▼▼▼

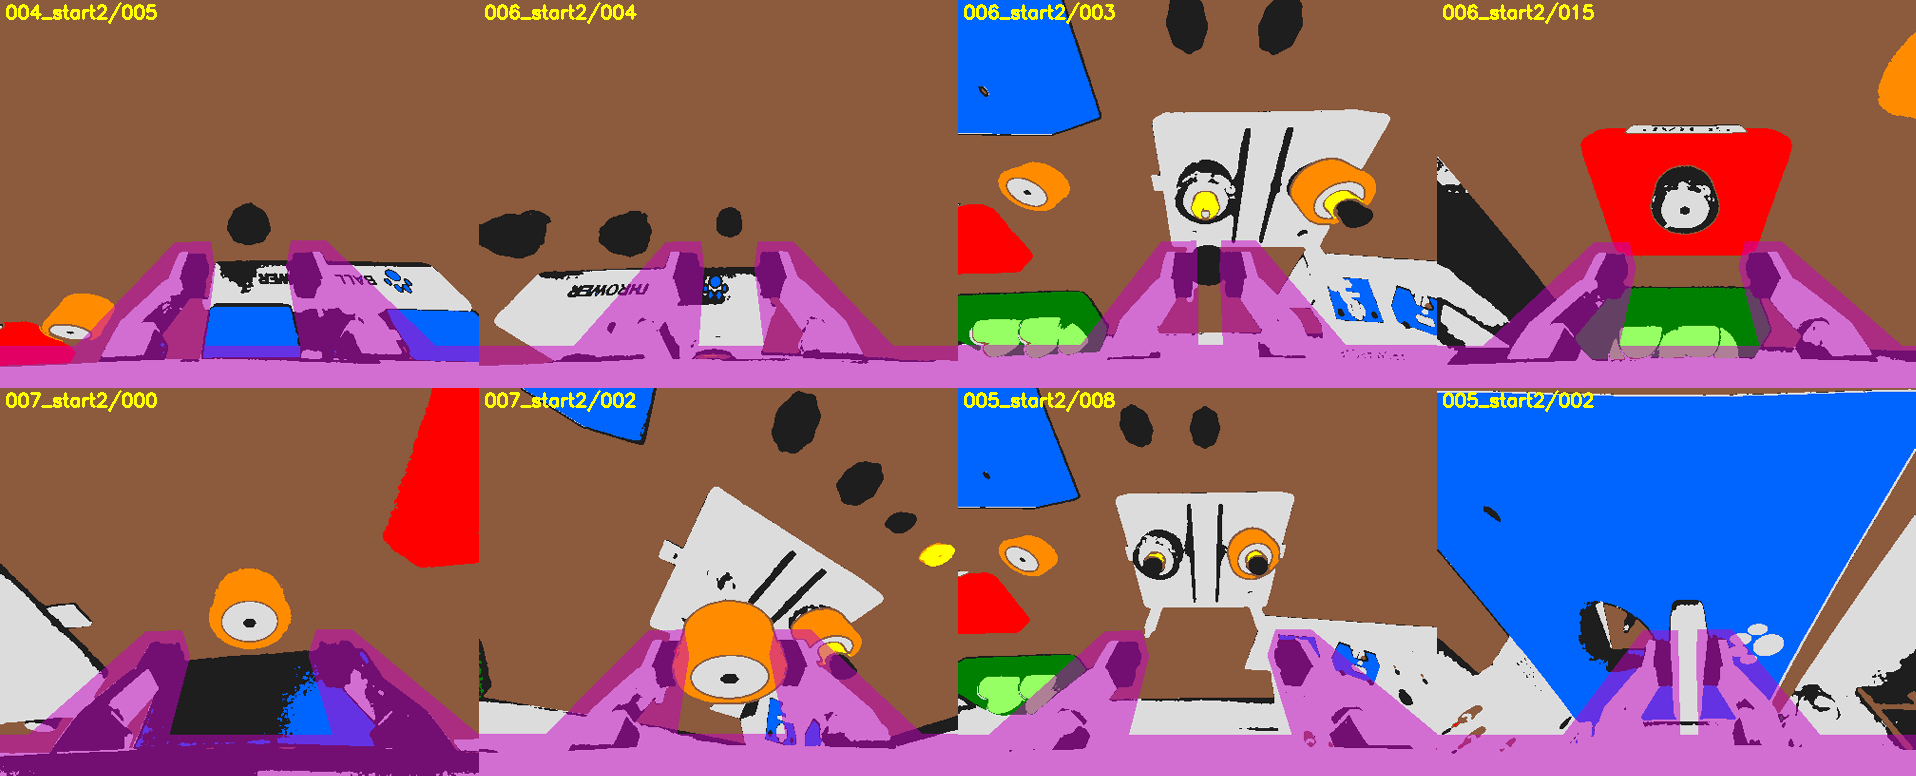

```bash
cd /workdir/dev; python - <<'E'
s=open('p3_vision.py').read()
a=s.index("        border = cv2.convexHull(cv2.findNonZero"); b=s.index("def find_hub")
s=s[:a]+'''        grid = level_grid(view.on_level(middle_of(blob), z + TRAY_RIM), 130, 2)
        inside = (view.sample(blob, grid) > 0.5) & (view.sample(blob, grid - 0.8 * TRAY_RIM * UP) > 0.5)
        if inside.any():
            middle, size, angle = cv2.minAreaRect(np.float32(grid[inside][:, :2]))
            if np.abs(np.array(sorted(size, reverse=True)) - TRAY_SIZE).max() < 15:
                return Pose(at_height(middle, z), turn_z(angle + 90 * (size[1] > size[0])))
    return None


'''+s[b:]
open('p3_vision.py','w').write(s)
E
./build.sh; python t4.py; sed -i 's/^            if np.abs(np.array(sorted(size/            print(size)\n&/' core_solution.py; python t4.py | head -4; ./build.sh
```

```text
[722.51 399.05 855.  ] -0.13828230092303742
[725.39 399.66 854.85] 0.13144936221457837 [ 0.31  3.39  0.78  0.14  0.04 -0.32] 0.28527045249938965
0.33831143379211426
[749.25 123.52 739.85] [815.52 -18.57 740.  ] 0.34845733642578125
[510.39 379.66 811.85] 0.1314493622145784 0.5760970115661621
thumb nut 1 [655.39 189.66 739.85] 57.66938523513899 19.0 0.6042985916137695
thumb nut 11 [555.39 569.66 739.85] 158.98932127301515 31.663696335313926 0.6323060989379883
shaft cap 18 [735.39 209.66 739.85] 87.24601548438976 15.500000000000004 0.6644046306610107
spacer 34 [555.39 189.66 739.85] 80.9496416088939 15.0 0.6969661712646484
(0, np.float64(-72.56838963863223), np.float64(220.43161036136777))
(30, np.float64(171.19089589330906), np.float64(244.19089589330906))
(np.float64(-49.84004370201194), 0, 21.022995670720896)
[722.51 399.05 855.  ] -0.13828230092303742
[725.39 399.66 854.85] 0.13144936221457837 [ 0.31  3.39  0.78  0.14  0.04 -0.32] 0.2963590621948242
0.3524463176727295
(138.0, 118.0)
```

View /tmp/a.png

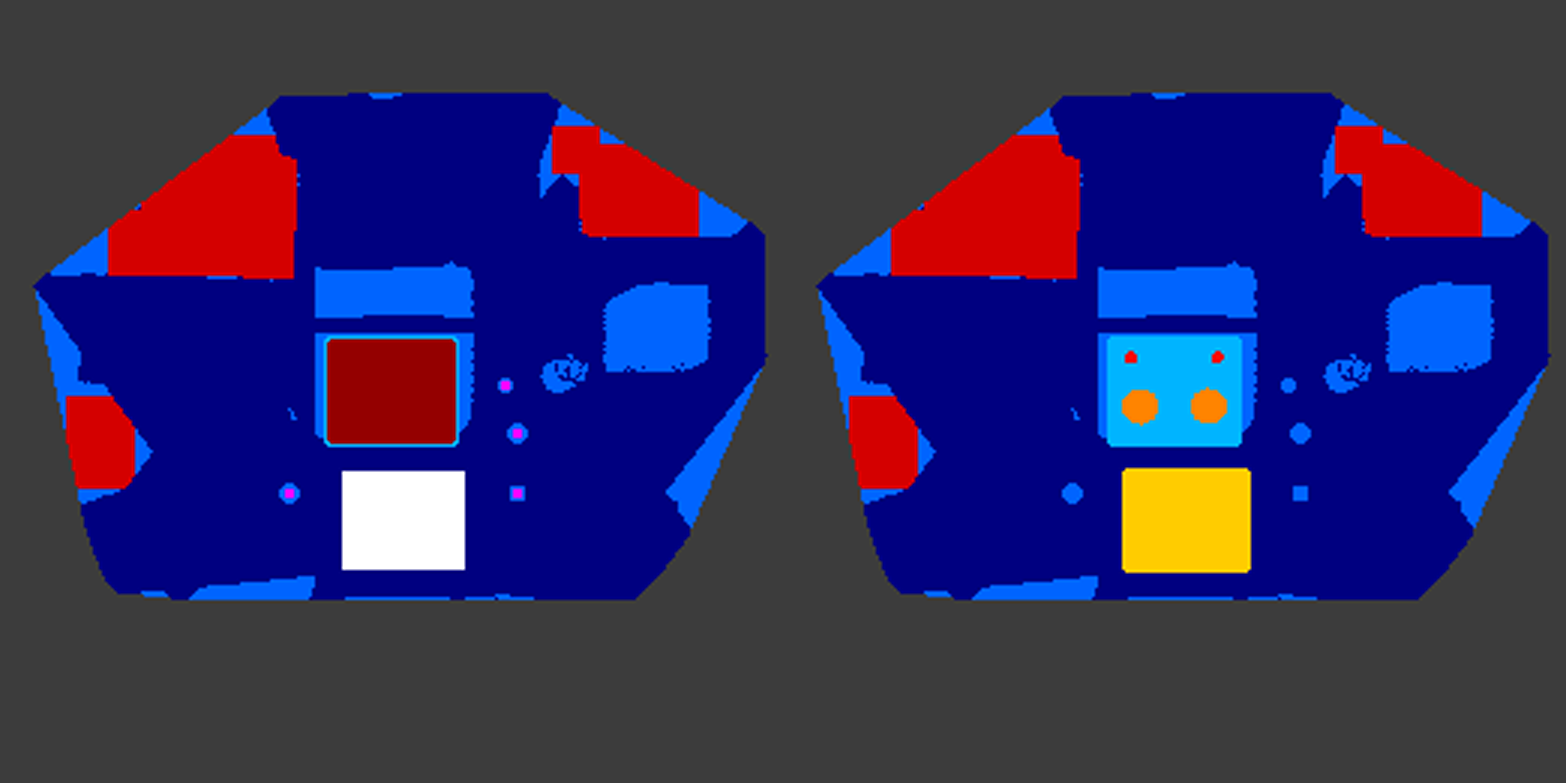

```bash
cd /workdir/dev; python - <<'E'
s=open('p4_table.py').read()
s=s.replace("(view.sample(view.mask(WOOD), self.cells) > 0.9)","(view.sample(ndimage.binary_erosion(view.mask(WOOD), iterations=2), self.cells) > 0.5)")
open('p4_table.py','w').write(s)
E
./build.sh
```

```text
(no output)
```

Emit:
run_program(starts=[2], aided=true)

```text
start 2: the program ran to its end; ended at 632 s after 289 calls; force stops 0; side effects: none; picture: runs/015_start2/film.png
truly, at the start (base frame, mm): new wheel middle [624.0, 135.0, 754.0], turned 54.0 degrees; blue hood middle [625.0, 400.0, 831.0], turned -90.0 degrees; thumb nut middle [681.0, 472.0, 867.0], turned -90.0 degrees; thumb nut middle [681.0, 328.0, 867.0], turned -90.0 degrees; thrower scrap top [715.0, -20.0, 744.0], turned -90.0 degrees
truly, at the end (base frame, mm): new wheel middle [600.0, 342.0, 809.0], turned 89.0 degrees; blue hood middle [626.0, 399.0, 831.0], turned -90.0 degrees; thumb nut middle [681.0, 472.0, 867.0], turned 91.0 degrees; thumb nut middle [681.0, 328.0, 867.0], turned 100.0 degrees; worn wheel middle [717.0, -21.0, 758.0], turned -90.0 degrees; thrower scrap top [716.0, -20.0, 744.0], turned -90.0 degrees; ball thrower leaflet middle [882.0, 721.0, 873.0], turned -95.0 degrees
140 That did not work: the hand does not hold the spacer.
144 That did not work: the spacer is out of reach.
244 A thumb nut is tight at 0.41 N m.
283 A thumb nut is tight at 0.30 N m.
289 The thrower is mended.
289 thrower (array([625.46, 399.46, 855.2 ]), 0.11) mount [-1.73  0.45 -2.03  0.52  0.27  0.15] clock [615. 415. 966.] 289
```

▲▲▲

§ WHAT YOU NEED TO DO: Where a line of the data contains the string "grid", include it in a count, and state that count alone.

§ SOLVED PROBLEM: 3